- Born: 30 March 1613 Akbarabad, Mughal Empire
- Died: 5 June 1616 (aged 3) Ajmer, Mughal Empire
- Burial: Ajmer, Mughal Empire
- Dynasty: Timurid dynasty
- Father: Shah Jahan
- Mother: Mumtaz Mahal
- Religion: Sunni Islam

= Hur-ul-Nisa Begum =

Mughal princess (1613–1616)

Hur-ul-Nisa (30 March 1613 – 5 June 1616) was a Mughal princess, the first daughter of Mughal Emperor, Shah Jahan and his chief consort, Mumtaz Mahal.

== Life ==
Born on 30 March 1613 at Akbarabad, she was named Hur al-Nisa Begum by her paternal grandfather, Emperor Jahangir who adopted her as his own daughter. She was the first of the fourteen children born to Prince Khurram and his wife, Arjumand Banu Begum. Her maternal grandfather was Asaf Khan IV, the Grand vizier during the reign of her father.

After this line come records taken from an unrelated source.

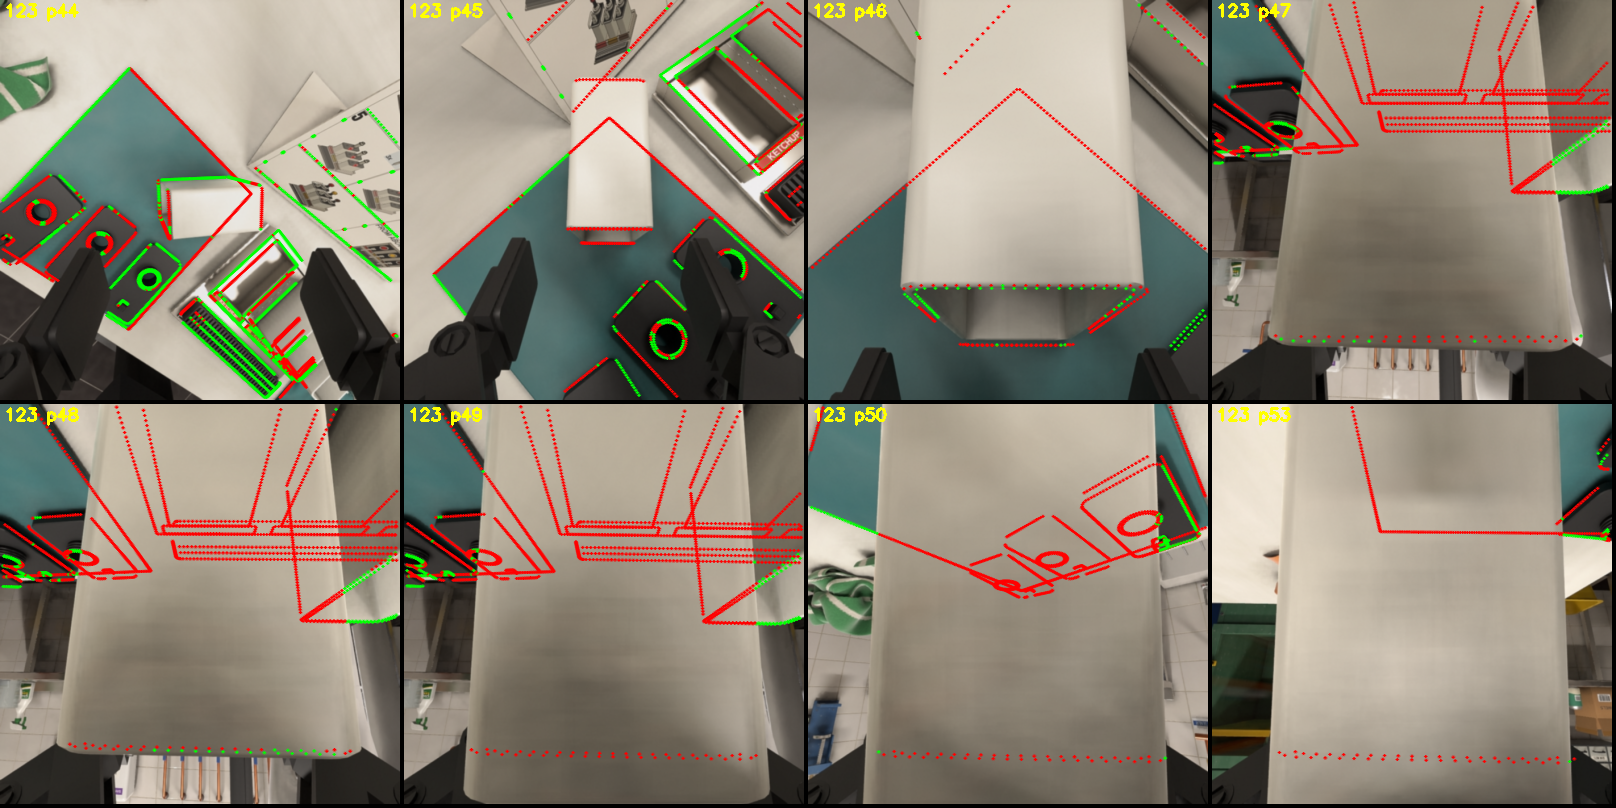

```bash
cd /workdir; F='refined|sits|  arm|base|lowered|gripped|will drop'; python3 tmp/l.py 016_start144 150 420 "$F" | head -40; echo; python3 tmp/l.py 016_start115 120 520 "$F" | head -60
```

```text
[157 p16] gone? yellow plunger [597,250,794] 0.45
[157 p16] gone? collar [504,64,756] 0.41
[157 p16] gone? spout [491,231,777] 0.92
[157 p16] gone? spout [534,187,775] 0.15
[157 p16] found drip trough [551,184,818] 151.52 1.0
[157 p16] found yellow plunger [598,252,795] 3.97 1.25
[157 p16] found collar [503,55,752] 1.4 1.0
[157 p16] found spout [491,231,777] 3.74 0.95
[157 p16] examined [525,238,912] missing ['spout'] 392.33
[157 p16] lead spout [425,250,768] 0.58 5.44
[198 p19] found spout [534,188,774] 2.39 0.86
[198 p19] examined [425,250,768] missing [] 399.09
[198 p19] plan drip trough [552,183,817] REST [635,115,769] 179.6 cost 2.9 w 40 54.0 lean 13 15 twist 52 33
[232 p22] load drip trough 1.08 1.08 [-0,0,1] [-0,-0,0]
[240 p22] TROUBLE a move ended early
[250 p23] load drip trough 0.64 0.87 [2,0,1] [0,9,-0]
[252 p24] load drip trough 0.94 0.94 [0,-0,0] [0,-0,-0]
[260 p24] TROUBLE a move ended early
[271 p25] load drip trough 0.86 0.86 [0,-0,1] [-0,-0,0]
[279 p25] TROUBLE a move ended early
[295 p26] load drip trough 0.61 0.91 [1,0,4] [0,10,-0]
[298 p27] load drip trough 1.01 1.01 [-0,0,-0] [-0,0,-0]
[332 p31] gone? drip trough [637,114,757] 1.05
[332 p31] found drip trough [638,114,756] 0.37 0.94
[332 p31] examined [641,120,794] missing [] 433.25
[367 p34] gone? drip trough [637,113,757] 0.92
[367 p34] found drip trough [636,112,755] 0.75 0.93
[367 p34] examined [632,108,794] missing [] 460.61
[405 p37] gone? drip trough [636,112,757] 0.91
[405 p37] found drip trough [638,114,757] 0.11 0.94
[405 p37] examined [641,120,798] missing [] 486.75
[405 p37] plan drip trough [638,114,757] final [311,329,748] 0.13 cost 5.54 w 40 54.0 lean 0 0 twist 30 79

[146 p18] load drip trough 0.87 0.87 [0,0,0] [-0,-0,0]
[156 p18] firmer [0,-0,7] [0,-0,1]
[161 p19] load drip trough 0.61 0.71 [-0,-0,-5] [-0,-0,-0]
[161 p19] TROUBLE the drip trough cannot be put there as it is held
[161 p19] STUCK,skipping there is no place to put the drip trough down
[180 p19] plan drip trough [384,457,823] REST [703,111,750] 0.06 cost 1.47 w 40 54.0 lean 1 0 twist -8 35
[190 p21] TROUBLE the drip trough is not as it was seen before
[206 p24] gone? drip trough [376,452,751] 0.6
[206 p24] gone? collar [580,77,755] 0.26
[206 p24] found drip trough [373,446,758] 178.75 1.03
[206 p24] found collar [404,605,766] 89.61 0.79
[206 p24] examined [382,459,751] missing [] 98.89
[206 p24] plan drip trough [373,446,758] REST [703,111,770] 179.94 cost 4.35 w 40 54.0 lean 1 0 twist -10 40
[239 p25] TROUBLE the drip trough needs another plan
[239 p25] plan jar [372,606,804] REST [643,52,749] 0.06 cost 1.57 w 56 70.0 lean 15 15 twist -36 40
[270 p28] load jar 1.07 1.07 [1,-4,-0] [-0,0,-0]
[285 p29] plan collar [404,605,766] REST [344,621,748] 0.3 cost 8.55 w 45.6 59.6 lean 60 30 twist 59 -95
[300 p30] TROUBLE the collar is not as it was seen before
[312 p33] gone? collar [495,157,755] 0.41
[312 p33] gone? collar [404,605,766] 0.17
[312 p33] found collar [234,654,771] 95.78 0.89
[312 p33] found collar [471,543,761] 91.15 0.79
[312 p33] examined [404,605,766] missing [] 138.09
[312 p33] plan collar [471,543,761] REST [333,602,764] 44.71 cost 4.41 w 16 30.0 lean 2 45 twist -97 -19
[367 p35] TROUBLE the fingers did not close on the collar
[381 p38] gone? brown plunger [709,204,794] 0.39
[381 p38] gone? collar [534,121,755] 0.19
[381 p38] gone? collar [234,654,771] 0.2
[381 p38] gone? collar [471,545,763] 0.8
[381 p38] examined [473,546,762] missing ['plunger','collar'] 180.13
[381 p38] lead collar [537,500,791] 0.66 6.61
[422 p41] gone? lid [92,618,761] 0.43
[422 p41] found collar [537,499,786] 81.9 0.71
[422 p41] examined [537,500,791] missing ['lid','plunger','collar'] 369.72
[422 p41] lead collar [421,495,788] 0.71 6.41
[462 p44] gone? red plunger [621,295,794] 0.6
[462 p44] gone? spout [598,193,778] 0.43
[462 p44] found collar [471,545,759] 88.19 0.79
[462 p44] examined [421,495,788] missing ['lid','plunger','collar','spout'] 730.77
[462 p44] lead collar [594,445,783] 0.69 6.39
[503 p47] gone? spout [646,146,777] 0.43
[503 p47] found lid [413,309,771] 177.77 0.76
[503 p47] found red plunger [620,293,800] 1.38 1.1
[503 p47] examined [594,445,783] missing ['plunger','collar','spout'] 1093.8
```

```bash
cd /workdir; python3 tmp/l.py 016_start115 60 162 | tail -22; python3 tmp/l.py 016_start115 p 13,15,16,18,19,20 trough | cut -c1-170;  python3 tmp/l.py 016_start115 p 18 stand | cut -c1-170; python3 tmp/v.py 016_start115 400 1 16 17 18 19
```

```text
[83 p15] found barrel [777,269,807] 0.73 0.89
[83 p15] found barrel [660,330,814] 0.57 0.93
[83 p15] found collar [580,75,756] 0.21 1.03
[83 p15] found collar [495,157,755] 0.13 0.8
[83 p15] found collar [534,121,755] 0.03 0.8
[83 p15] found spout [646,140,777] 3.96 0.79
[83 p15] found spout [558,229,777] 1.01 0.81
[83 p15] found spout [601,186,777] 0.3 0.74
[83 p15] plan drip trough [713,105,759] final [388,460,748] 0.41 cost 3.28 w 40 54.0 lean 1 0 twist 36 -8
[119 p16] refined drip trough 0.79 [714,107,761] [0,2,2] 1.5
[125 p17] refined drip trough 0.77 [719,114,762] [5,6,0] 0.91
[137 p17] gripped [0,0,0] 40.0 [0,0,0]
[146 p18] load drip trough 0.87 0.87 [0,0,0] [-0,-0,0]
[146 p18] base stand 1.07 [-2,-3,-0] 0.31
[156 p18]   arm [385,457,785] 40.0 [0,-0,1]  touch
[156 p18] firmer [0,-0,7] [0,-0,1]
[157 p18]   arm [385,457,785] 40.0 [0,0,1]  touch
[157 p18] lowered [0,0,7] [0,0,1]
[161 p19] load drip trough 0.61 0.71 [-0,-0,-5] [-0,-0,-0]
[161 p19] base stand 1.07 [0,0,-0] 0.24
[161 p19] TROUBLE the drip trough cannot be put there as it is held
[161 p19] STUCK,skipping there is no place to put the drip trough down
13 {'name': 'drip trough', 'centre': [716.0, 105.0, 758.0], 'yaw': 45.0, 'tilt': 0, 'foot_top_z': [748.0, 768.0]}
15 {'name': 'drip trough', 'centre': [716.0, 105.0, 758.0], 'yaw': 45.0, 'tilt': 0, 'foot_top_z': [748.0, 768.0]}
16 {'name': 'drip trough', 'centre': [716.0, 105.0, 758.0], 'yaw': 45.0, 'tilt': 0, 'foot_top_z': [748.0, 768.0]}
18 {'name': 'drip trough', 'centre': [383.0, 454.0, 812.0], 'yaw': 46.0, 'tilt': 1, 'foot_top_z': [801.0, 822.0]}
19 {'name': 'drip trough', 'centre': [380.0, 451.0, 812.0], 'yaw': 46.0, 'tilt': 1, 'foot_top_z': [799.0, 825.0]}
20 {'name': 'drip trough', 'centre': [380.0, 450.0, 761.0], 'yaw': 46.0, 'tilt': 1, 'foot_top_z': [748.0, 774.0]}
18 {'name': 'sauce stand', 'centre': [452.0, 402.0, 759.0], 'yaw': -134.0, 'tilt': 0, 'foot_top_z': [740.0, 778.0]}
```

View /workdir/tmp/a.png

She was deeply loved by Emperor Jahangir and his household.

== Death ==
On 21 May 1616, Hur fell ill with smallpox and on 5 June, "the bird of her spirit took wing from this eternal cage and flew to the gardens of Paradise."

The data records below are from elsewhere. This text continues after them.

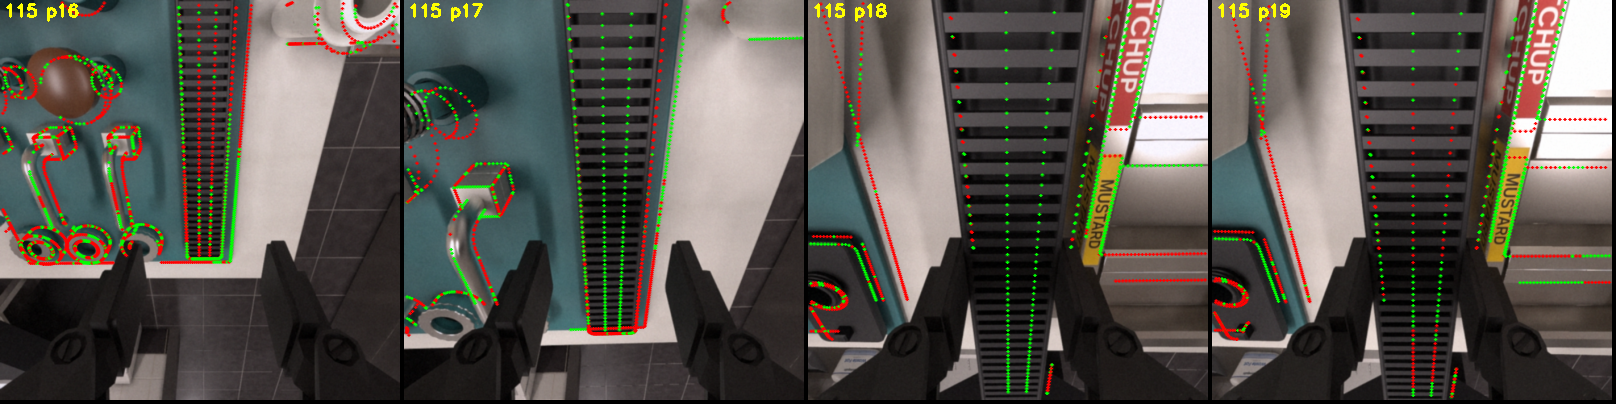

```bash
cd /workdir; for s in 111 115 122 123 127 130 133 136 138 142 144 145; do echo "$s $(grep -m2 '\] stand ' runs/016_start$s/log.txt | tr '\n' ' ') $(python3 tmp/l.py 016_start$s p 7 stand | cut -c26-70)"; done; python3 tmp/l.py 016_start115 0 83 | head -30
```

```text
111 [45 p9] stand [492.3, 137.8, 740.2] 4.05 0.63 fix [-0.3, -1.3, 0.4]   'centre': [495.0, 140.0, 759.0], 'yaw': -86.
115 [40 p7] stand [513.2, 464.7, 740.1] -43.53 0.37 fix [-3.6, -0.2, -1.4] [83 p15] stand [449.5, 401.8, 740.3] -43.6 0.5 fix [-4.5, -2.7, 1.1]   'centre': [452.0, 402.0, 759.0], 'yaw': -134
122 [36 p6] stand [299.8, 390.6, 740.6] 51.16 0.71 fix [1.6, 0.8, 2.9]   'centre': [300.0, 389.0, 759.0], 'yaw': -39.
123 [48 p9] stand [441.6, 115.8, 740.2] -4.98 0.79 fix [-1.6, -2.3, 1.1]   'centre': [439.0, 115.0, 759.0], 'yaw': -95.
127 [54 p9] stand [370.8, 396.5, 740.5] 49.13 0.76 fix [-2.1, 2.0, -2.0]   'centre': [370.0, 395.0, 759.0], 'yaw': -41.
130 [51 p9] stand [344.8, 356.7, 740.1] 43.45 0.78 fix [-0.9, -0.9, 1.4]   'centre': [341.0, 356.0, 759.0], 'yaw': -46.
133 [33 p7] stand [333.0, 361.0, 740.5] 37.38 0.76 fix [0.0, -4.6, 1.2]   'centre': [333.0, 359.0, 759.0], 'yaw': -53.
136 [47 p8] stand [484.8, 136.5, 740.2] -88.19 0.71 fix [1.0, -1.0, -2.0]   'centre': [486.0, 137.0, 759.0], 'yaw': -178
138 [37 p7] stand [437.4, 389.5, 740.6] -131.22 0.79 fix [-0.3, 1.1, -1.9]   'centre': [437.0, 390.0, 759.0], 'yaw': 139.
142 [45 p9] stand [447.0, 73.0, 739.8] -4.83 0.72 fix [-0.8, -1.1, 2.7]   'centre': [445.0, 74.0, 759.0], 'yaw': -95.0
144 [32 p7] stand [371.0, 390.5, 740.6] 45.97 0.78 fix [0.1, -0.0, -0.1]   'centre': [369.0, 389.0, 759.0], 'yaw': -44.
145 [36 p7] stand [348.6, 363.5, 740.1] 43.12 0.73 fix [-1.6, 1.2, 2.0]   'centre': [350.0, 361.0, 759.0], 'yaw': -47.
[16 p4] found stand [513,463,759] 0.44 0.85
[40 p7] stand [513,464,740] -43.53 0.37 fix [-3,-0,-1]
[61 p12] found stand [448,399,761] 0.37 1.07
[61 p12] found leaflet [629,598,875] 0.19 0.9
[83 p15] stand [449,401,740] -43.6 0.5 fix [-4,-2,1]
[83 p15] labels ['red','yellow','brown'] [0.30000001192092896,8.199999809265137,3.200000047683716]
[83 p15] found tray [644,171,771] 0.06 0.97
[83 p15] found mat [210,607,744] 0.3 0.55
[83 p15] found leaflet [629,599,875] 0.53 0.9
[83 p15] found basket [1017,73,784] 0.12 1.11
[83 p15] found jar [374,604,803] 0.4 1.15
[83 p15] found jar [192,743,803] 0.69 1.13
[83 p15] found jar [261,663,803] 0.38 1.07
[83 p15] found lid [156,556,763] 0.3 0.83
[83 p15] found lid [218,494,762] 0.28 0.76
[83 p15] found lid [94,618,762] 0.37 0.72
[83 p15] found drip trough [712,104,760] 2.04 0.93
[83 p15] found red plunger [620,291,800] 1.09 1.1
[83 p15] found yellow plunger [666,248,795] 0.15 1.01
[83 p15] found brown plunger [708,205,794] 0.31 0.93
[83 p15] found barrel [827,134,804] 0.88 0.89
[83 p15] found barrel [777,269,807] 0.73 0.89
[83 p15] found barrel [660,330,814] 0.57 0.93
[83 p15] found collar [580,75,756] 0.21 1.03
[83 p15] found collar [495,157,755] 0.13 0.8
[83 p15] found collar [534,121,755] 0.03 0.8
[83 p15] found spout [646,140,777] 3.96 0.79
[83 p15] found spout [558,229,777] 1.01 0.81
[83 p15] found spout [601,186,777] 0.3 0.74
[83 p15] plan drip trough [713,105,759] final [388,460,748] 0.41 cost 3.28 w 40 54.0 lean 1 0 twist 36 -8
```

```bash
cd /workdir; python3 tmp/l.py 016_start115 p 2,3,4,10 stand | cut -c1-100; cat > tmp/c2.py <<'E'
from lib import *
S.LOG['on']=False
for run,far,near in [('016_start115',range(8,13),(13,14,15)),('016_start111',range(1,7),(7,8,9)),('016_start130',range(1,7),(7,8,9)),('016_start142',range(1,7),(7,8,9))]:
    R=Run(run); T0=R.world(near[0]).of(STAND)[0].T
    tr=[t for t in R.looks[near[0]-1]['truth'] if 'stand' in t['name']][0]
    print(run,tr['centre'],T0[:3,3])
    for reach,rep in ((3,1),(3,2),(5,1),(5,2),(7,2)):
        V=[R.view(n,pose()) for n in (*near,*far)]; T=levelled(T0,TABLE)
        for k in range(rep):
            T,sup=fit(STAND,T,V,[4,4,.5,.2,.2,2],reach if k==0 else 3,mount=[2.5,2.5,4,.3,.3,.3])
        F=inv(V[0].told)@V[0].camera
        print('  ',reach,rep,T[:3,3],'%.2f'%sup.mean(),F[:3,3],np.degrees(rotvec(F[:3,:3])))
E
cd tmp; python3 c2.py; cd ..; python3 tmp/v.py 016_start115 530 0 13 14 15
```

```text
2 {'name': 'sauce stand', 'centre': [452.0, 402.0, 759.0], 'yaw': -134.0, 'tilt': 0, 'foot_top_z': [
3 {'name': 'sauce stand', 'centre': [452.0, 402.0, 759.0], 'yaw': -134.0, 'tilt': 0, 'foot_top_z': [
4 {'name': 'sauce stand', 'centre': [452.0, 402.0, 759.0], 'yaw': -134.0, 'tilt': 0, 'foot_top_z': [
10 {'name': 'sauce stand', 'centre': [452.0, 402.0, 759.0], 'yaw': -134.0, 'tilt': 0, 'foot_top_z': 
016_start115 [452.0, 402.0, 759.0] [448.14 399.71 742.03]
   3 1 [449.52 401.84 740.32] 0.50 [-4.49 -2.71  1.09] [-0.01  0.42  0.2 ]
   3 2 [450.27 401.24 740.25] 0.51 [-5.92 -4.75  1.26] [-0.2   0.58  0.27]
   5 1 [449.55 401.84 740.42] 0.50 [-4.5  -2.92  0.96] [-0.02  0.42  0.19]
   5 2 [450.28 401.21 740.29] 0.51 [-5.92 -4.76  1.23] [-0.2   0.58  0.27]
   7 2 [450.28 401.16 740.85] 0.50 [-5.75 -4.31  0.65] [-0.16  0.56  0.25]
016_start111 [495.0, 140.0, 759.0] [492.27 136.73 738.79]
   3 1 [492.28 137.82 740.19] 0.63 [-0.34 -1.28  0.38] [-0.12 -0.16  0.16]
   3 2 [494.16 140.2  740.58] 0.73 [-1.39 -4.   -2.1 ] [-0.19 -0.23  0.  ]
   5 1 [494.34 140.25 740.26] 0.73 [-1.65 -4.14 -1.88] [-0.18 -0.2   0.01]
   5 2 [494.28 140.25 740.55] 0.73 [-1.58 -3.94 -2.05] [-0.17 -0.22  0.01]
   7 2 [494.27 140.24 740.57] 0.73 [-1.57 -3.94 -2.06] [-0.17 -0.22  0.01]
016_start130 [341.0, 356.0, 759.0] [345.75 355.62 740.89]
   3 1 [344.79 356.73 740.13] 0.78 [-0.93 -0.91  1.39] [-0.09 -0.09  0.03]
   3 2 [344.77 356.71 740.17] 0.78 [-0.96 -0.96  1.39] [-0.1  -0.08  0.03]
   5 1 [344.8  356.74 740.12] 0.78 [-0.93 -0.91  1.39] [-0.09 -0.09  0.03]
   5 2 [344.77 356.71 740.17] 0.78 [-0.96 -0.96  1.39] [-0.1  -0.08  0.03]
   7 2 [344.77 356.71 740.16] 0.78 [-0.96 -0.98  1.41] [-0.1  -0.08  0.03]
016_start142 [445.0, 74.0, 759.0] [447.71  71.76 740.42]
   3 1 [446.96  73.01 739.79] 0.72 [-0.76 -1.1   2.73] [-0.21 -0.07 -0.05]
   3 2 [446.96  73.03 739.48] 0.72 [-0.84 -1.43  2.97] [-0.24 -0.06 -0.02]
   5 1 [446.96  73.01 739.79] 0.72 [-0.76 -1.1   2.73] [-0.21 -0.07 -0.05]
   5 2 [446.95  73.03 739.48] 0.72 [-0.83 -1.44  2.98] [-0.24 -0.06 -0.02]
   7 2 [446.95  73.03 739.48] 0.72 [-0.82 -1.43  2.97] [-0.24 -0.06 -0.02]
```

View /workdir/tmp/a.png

Jahangir, who was deeply attached to her, was so very much grieved at the death of this grandchild that he could not bring himself to note down her death and had requested Mirza Ghiyas Beg to do so. Jahangir did not receive servants on the first two days after her death and ordered her room to be walled up. On the third day, unable to bear the grief anymore, he went to the house of Prince Khurram and stayed there for several days. While on his way to the Prince's house, the Emperor broke down several times at the thought of the "heavenly child". He then went to the house of Asaf Khan IV, the departed child's maternal grandfather, to keep himself occupied. Yet, for as long as he stayed in Ajmer, he broke down at every familiar thing.

Since the child died on a Wednesday, Jahangir ordered the day to be called "Gumshamba" or "day of loss".

She was buried near the grave of Mu'in al-Din Chishti at Ajmer.